SB-623 is a gene-modified cell therapy commercialized by SanBio, with a leading Phase II program in Traumatic Brain Injury. According to Globaldata, it is involved in 6 clinical trials, of which 3 were completed, and 3 are planned. GlobalData uses proprietary data and analytics to provide a complete picture of SB-623’s valuation in its risk-adjusted NPV model (rNPV). Buy the model here.

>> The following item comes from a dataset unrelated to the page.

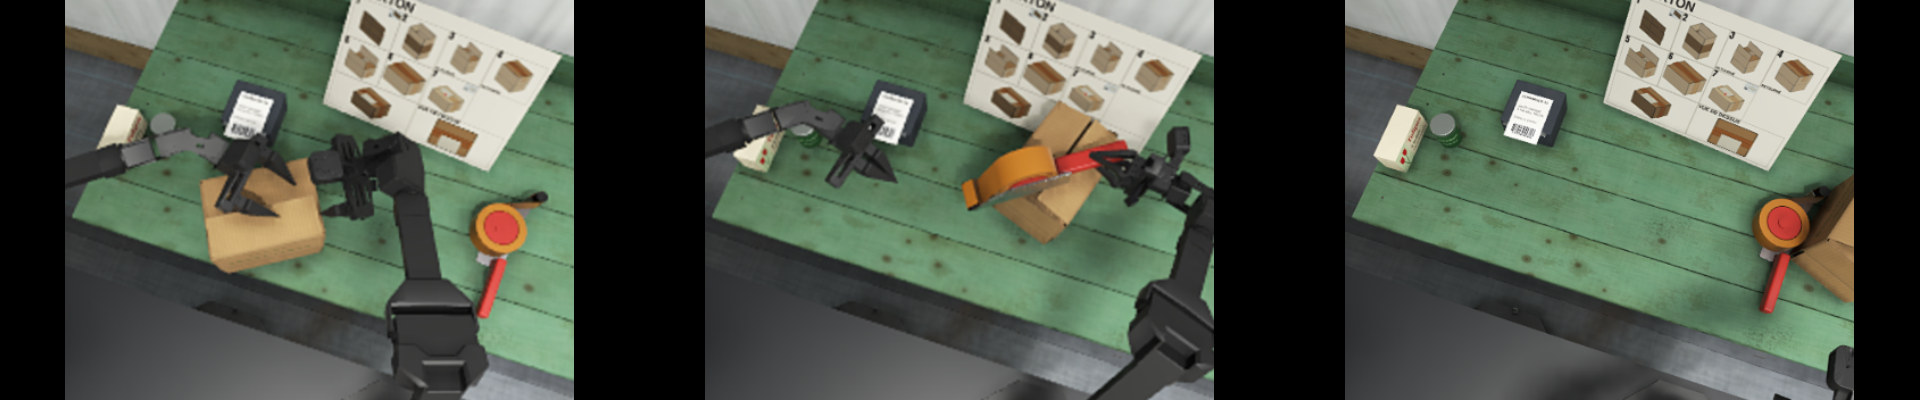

The revenue for SB-623 is expected to reach an annual total of $18 mn by 2035 globally based off GlobalData’s Expiry Model. The drug’s revenue forecasts along with estimated costs are used to measure the value of an investment opportunity in that drug, otherwise known as net present value (NPV). Applying the drug’s phase transition success rate to remaining R&D costs and likelihood of approval (LoA) to sales related costs provides a risk-adjusted NPV model (rNPV). The rNPV model is a more conservative valuation measure that accounts for the risk of a drug in clinical development failing to progress.

SB-623 Overview

SB-623 is under development for the treatment of chronic motor deficit from ischemic stroke and traumatic brain injury, Parkinson's disease (PD), dry age related macular degeneration, retinitis pigmentosa, spinal cord injury, Alzheimer's disease and hemorrhagic stroke. It is administered through parenteral and intracerebral route as an implant. SB-623 is a stem cell therapy product produced by gene transfer of Notch-1 into MSCs isolated from bone marrow fluid obtained from healthy adult donors. The drug candidate is based on regenerative technology. It was also under development for the treatment for dementia.

SanBio Overview

SanBio focuses on the research, development, manufacture, and distribution of regenerative cell medicines. The company is focusing on developing and investigating SB623, a proprietary cell-based product for the treatment of chronic traumatic brain injury, ischemic and hemorrhagic stroke; dry-age-related macular degeneration; retinitis pigmentosa; spinal cord injury; Parkinson’s and Alzheimer’s diseases. It is also developing SB618 for peripheral nerve damage; SB308 against muscle dystrophy; MSC1 for the treatment of cancer; and MSC2 targeting inflammatory diseases. The company has an operational presence in California, the US; and Singapore. SanBio is headquartered in Tokyo, Japan.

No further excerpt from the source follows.